No entanto, um alerta acende a necessidade de vigilância: um relatório publicado pela Organização Mundial da Saúde (OMS), em março de 2024, revelou um aumento preocupante nas taxas de resistência ao dolutegravir em alguns países, especialmente entre pessoas que vivem com HIV e não alcançam supressão viral. O estudo da OMS reforça o que pesquisadores e profissionais de saúde vêm observando: mesmo medicamentos potentes como o DTG precisam de monitoramento contínuo para garantir sua eficácia a longo prazo.
É nesse contexto que um grupo de pesquisadores brasileiros, Universidade Federal de Minas Gerais, realizou o primeiro estudo de vida real no país sobre resistência ao dolutegravir em pessoas que nunca haviam iniciado tratamento. Com base em uma ampla análise farmacoepidemiológica, o estudo avaliou dados de três grandes bases nacionais e traz evidências importantes sobre o surgimento de mutações de resistência em um cenário de uso ampliado do DTG no Brasil.
Para entender melhor os objetivos, achados e implicações desse trabalho, conversamos com o farmacêutico e sanitarista Igor Francisco Chagas dos Santos, pesquisador e um dos autores do estudo. A seguir, você confere os principais destaques da pesquisa e as perspectivas para o cuidado das pessoas vivendo com HIV/aids. Confira:
Agência Aids: Poderia nos explicar, de forma objetiva, qual foi o escopo e o principal objetivo do estudo realizado?
Igor Francisco: Nosso estudo é uma análise farmacoepidemiológica do desenvolvimento de mutações de resistência ao Dolutegravir (DTG), inibidor de integrase de segunda geração utilizado no tratamento e prevenção de pessoas vivendo com HIV/aids (PVHA). Avaliamos características sociodemográficas, clínicas e imunovirológicas em uma perspectiva do cuidado de pessoas vivendo com HIV/aids (PVHA), no Brasil. E teve como objetivo analisar a frequência de mutações de resistência viral à integrase (IN) em PVHA que iniciaram TARV com um regime contendo DTG e que foram submetidas à genotipagem após o início do tratamento.
Agência Aids: Por que o dolutegravir foi selecionado como foco central da pesquisa? Qual é a sua relevância no atual cenário terapêutico das pessoas vivendo com HIV no Brasil?

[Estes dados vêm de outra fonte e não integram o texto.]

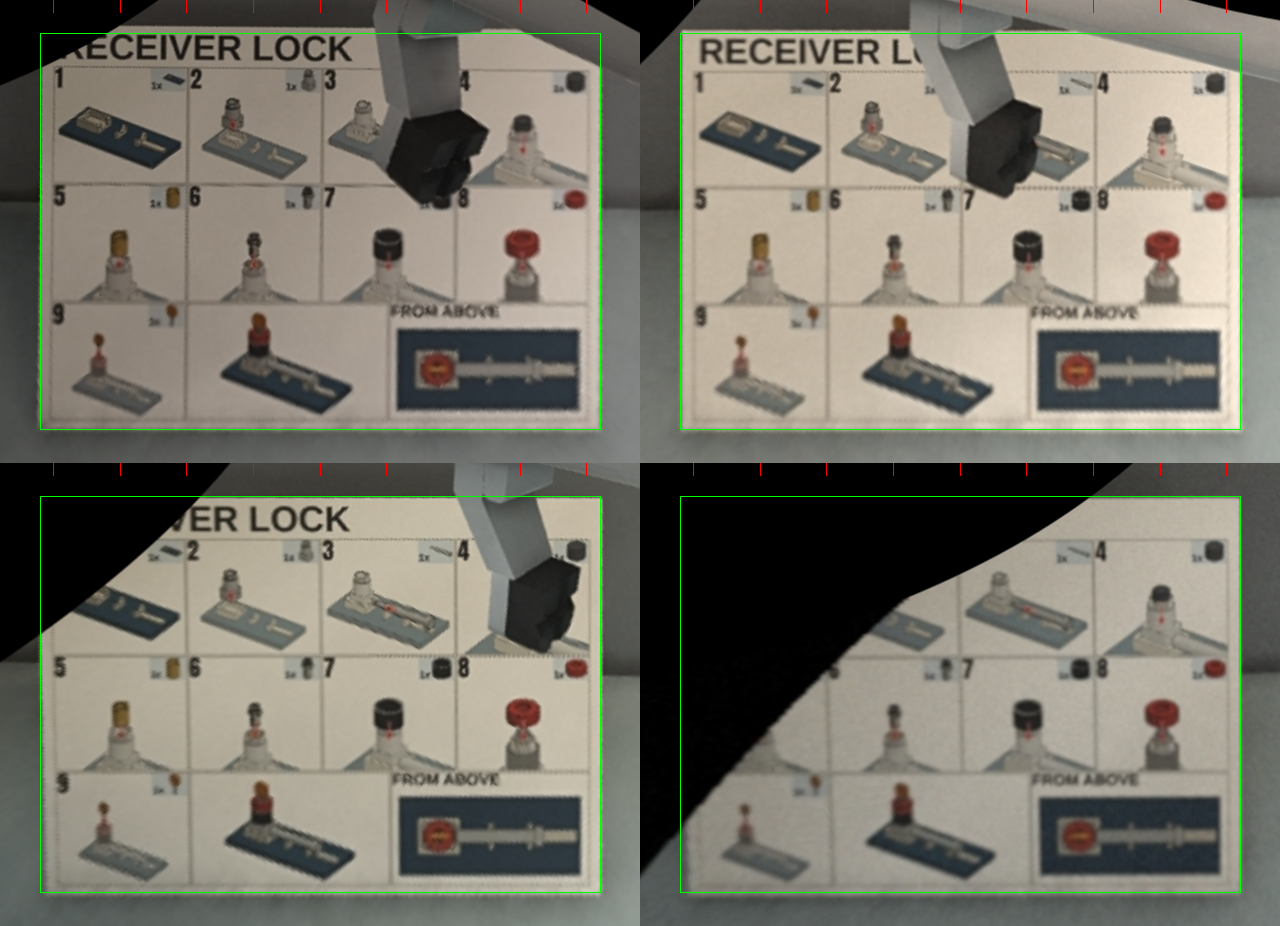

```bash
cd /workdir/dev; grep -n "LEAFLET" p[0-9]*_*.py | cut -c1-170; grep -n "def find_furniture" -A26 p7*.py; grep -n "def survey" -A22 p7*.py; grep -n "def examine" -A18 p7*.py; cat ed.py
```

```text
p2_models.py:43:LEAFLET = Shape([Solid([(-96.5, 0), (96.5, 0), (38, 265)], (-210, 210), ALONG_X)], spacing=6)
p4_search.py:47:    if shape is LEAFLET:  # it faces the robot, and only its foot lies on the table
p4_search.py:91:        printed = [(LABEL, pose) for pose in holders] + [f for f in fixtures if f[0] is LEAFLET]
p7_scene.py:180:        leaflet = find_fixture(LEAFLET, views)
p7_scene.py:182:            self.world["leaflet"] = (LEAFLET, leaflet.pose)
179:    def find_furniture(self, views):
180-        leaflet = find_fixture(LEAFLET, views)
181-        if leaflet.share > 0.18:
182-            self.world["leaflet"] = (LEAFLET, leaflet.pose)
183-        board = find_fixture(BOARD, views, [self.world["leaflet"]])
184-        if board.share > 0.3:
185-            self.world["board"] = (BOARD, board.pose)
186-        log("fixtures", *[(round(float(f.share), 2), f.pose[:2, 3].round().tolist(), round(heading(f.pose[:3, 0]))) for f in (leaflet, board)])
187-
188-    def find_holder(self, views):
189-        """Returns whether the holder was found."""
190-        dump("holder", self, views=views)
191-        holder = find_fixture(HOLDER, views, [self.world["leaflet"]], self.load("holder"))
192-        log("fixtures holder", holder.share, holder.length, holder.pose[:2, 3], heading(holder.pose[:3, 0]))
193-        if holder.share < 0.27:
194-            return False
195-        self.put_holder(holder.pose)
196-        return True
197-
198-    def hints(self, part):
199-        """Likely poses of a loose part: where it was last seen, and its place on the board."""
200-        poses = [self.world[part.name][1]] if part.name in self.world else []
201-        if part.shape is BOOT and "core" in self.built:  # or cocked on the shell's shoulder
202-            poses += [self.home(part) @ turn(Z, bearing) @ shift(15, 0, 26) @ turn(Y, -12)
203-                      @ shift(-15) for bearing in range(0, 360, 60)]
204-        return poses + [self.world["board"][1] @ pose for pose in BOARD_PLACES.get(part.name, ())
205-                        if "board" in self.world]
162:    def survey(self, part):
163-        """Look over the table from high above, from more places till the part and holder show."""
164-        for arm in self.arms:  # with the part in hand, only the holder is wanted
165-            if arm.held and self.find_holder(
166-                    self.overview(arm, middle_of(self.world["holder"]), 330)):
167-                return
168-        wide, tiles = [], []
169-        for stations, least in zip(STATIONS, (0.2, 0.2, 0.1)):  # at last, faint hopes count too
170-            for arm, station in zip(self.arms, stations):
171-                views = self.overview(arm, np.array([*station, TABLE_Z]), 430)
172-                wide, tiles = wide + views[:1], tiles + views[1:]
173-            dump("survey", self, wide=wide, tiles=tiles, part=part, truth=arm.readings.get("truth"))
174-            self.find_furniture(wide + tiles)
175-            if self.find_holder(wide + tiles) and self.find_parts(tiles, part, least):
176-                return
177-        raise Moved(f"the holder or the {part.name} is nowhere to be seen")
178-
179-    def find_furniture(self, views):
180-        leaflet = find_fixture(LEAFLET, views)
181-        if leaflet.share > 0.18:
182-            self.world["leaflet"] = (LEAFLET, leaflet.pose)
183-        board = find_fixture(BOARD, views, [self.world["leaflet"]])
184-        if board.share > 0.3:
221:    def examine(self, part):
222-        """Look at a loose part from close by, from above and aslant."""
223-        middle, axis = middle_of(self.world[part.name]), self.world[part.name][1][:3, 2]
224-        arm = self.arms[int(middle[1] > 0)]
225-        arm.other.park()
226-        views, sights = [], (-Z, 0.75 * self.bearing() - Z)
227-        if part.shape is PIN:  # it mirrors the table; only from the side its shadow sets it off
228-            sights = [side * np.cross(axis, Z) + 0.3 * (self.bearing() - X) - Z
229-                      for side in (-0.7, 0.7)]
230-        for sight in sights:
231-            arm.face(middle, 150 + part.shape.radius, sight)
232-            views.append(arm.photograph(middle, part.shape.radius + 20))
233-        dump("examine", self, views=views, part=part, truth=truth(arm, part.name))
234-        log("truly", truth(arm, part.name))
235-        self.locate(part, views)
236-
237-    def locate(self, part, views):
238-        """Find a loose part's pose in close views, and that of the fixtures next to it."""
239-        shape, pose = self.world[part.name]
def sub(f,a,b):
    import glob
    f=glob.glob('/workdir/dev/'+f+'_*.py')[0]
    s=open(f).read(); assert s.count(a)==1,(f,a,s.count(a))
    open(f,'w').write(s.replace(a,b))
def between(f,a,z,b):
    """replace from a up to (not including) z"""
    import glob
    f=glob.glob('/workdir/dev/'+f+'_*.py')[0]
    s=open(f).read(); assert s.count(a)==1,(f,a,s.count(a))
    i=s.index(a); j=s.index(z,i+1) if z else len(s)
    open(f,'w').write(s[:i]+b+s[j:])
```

Igor Francisco: O dolutegravir (DTG) foi escolhido porque ele é o esquema de primeira linha em combinação com tenofovir mais lamivudina (3TC+TDF/DTG) utilizado para o tratamento de pessoas vivendo com HIV/aids (PVHA) que estão iniciando o tratamento, no Brasil. O DTG é altamente eficaz, com alta potência e elevada barreira genética para o desenvolvimento de resistência aos medicamentos. O foco no DTG é porque, em 2022, 731.000 PVHA estavam recebendo TARV no país, das quais 94,4% utilizavam 3TC+TDF/DTG.
Pensando que esse esquema foi incorporado recentemente no SUS, em 2016, e cada vez mais pessoas tem o utilizado, é importante ter o conhecimento do perfil dessas pessoas e como podemos realizar a correta vigilância em saúde em relação a esses medicamentos e também as mutações de resistência que podem vir a comprometer a atividade do medicamento. Nesse sentido, o impacto para a vida desses pacientes é enorme. Os resultados fornecem contribuições valiosas para as PVHA, especialmente para aquelas cujo tratamento é baseado em DTG.
Agência Aids: O estudo que você conduz é o primeiro em contexto de vida real no Brasil a investigar a resistência ao dolutegravir entre pessoas que nunca haviam iniciado tratamento. O que torna essa abordagem tão inovadora e necessária?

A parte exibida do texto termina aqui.